Трупы девочки с размозженной головой и мальчика с вывалившимися от стрельбы в спину кишками, поджаренных, точно окорочка, деревенских жителей, убитых мною «целей первого порядка», то есть разжигателей геноцида.

Когда я вернулся из усеянной мертвыми телами Центральной Азии в Вашингтон, с дорожного происшествия прошло уже три дня. Я, впрочем, не волновался: спокойно выслушал старшего по званию и отправился в больницу.

Мать сбил старый добрый «Кадиллак», один из тех, на которых не стоят устройства безопасного вождения, почти обязательный атрибут любого автомобиля XXI века. Розовый. Казалось бы, готовый анекдот, но приходилось мирится с реальностью: мать сбил дурацкий розовый «Кадиллак». Еще больший идиотизм, что за рулем сидело пьяное тело. В автомобиль не установили даже дурацкий анализатор, который полощет уши водителю, чтобы не садился за руль в таком виде. И вот автомобиль под управлением синюшного мозга вылетел на тротуар и воспользовался обретенной свободой, чтобы сбить, помимо моей матери, еще трех-четырех человек. Удивительно, что в нашей стране вообще остались такие водители. В конечном итоге, как закономерный итог ничем не ограниченной езды, этот талант остановился лишь тогда, когда влетел на перекрестке в нормальных водителей. В тот же миг оборвалась и жизнь алкаша.

Мама успела умереть. Когда приехала скорая, она уже не дышала, а на подъезде в больницу остановилось и сердце.

Однако потом ожила. Применили все меры, подключили к аппаратам. Маме оказали такое же самое передовое боевое лечение, что и нам на поле боя, экстренно подлатали поврежденные органы. Наномашины остановили микрокровотечения, снова забилось сердце.

Она хотела, чтобы я сам решал, жить ей или умереть. Отомстила за то, что избрал опасную стезю военного.

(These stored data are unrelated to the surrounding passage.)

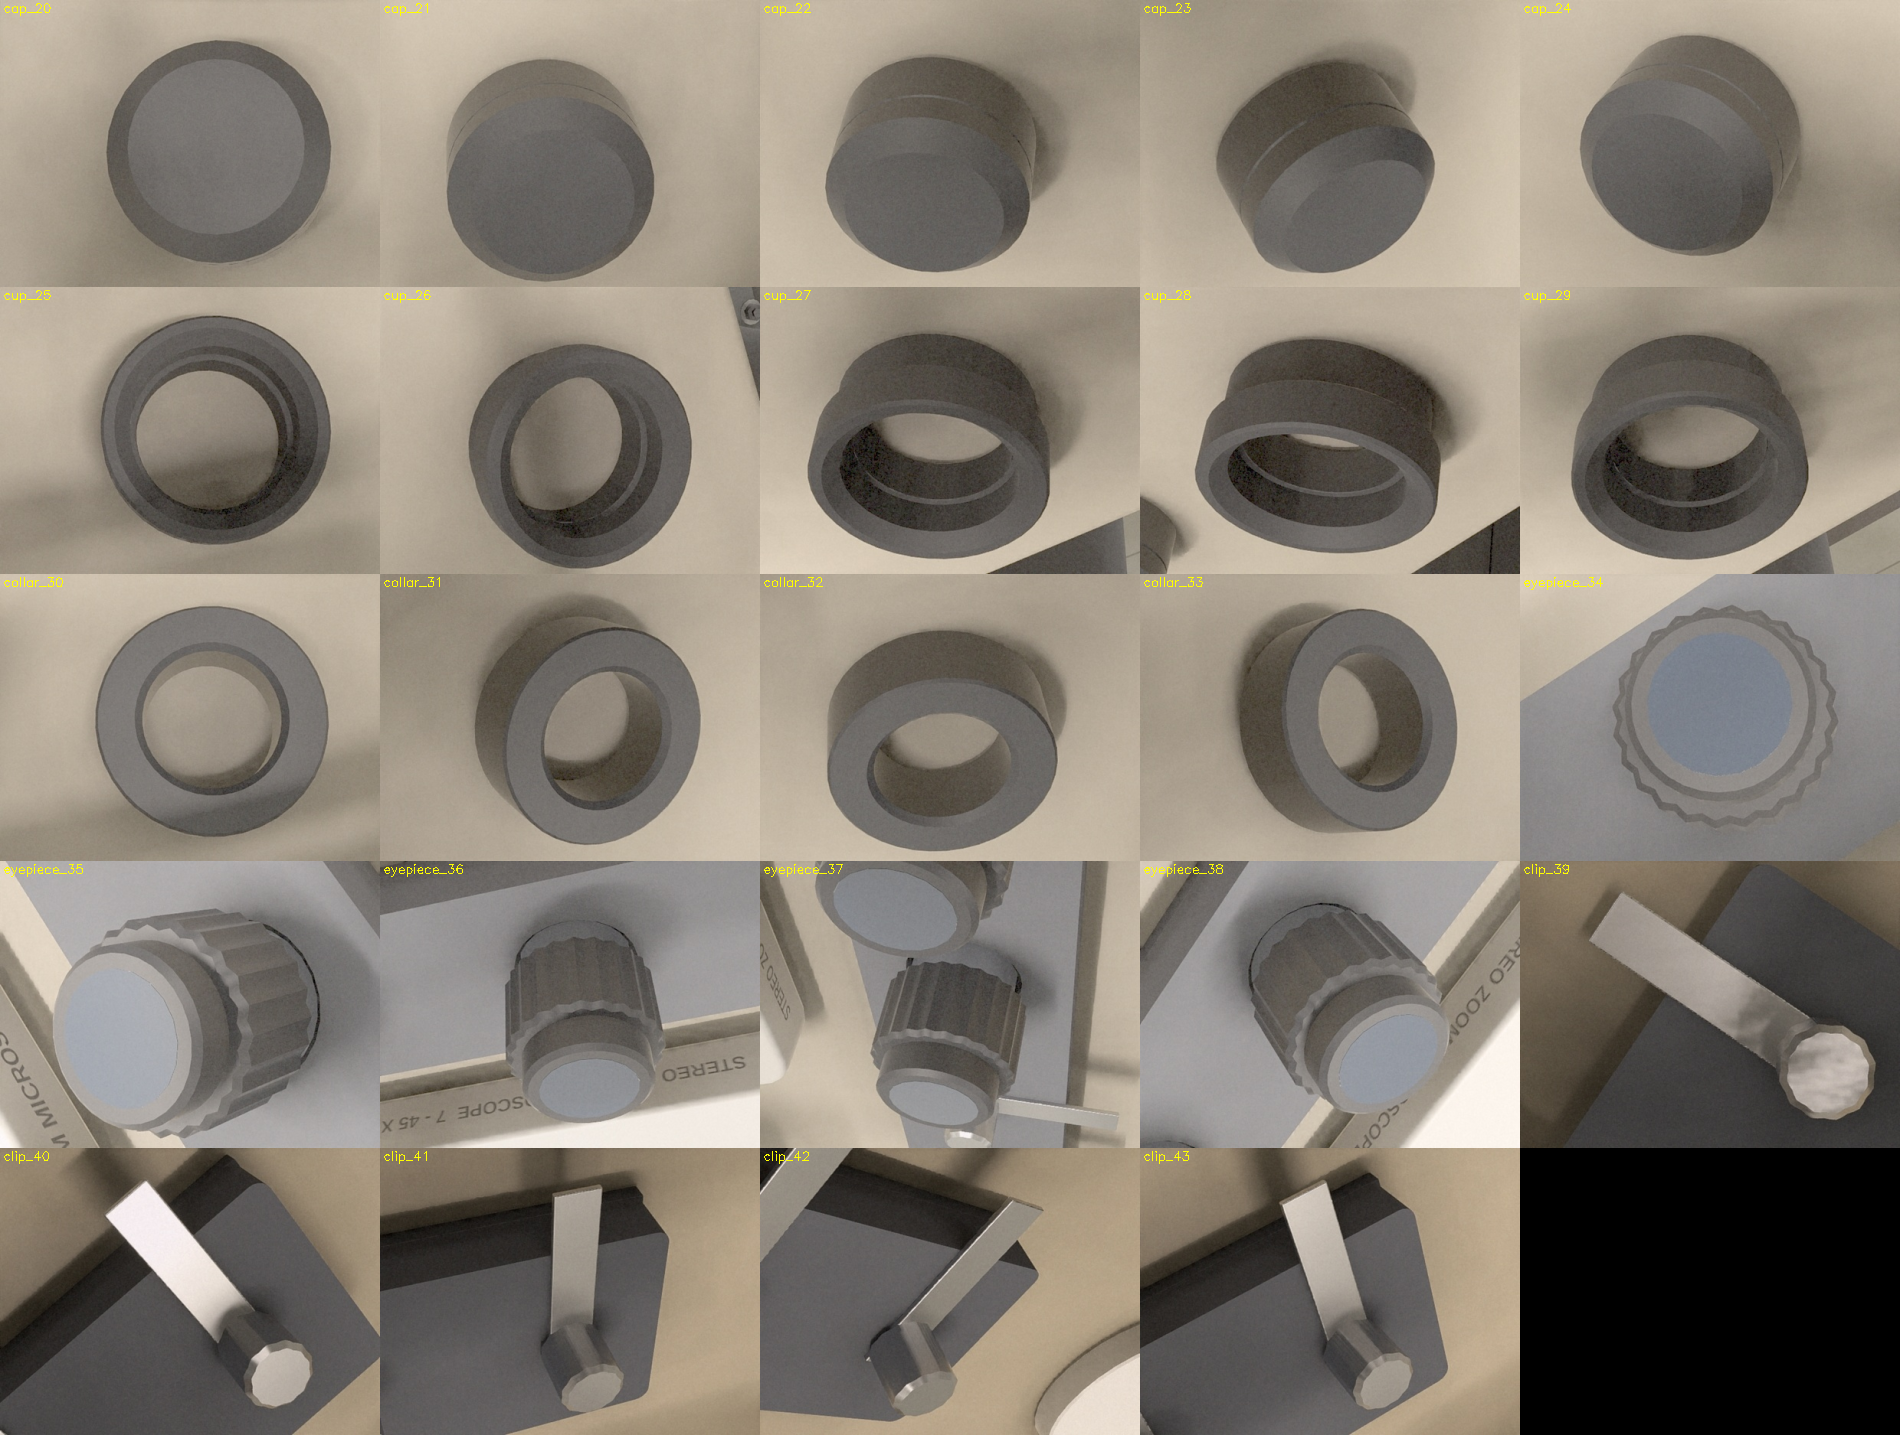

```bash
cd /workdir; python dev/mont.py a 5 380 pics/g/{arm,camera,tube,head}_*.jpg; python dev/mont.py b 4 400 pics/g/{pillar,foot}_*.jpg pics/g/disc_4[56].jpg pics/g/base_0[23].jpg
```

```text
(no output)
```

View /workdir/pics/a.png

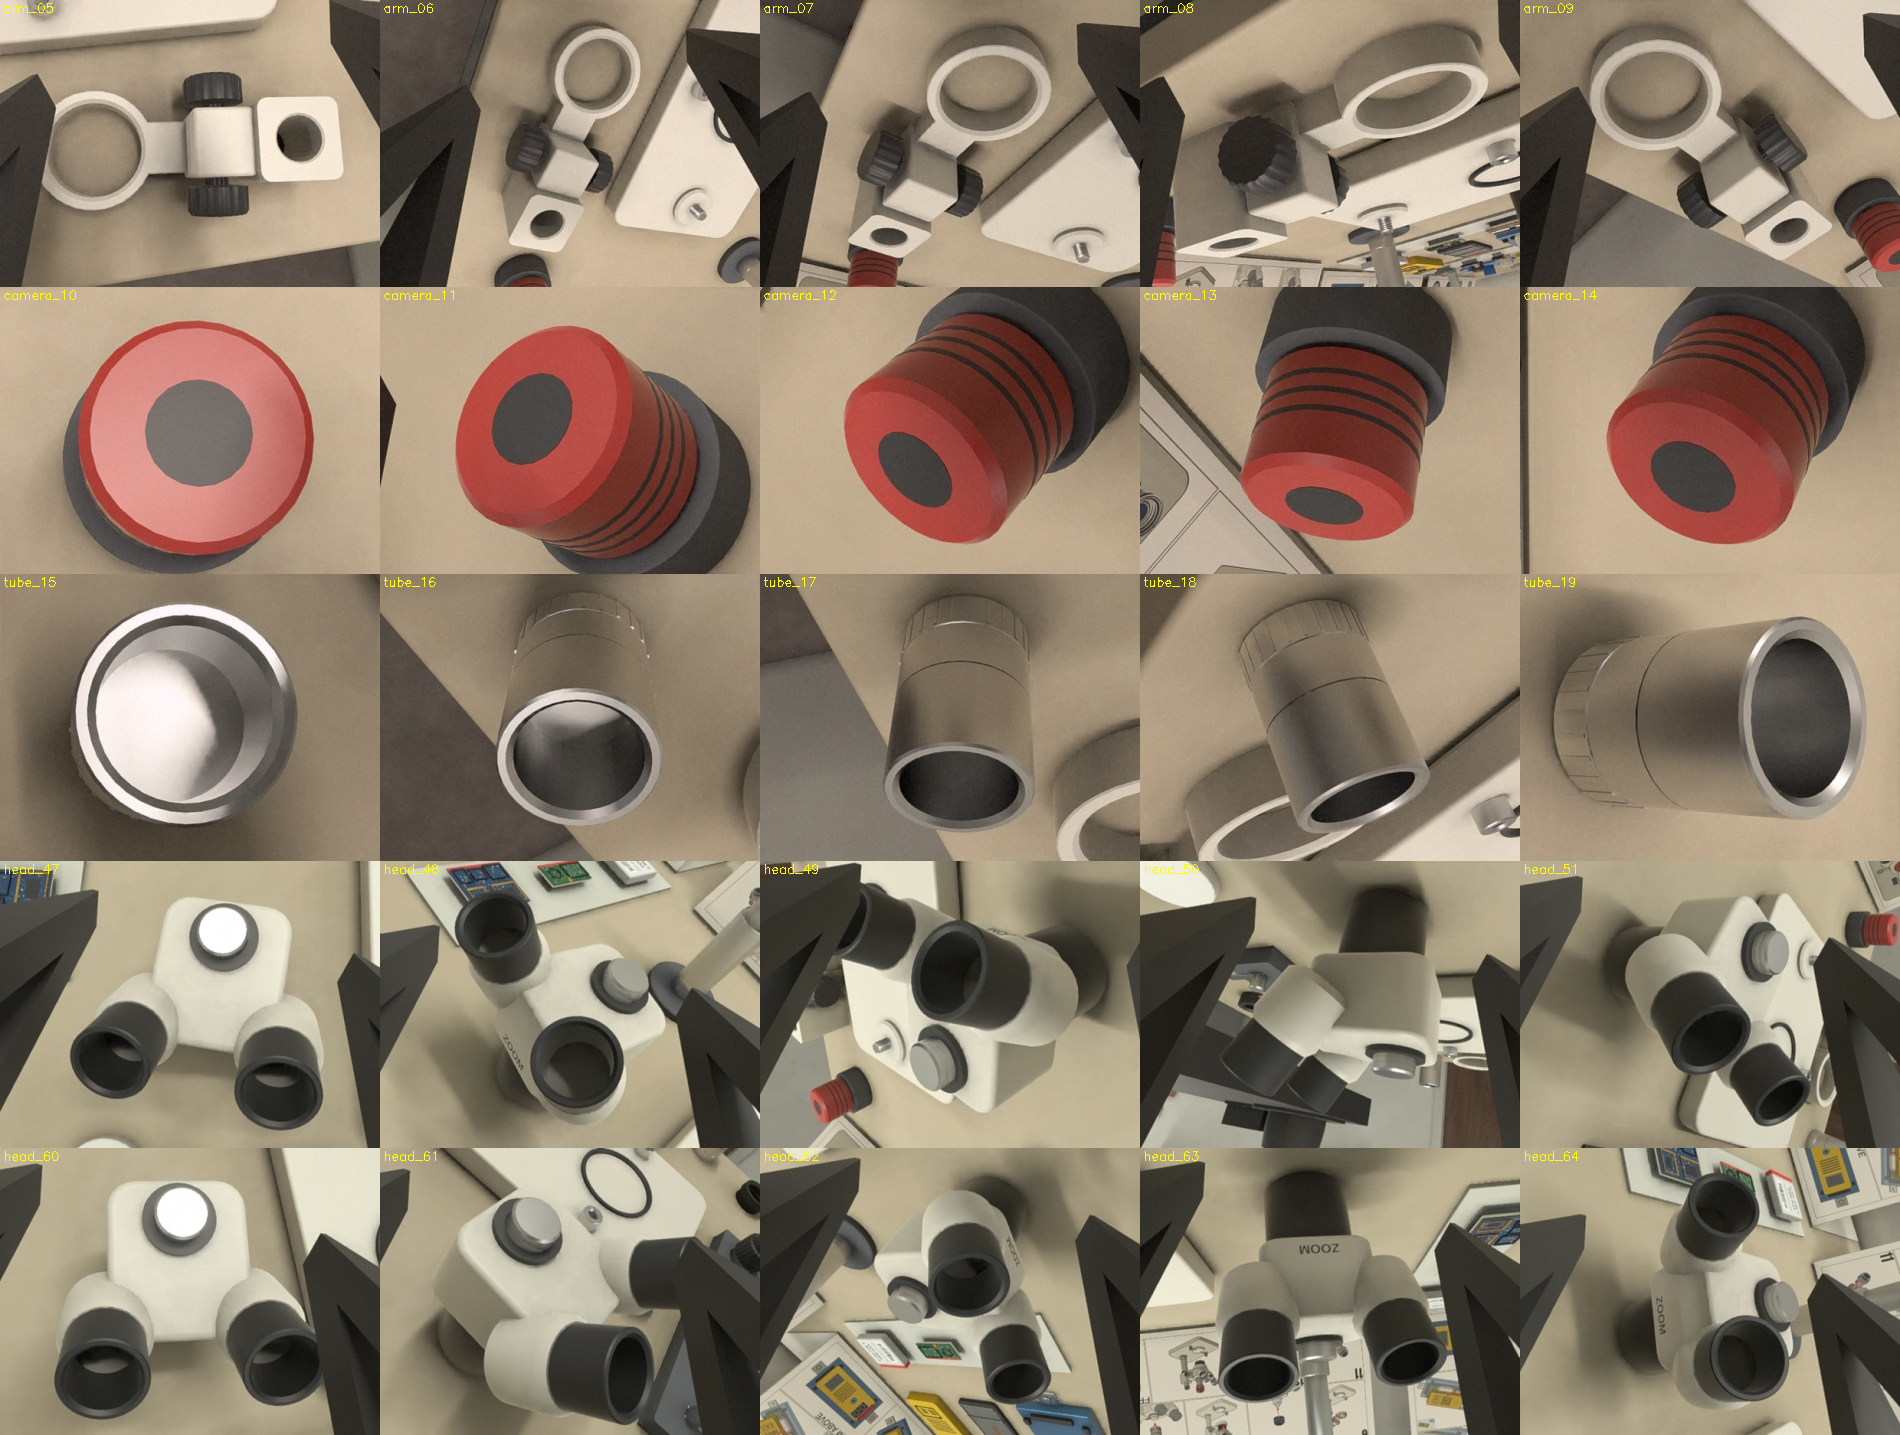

Да, по границе жизни и смерти бродила не кто иная, как моя мать. Впрочем, в нашей профессии слишком много смерти, чтобы я стремглав бросился в больницу. Я слишком привык к израненным телам. Из близких у меня уже безвременно скончался отец, от детской онкологии – друг. Словом, уже не первый человек уходил у меня на глазах, так с чего бы теперь-то вдруг переживать и суетиться?

Я не бежал. Сел на самолет в городе, где нас расквартировали, и полетел в Вашингтон. Там поймал такси и не пробежал ни шага до больницы. Да, грустил, но, как ни жестоко это прозвучит, я не воспринимал несчастье как внезапный удар судьбы: в моих глазах всему миру и всем его явлениям свойственна внезапность, и катастрофа лишь в очередной раз доказала уже известный факт. Все в мире случается неожиданно. Невозможно постоянно удивляться.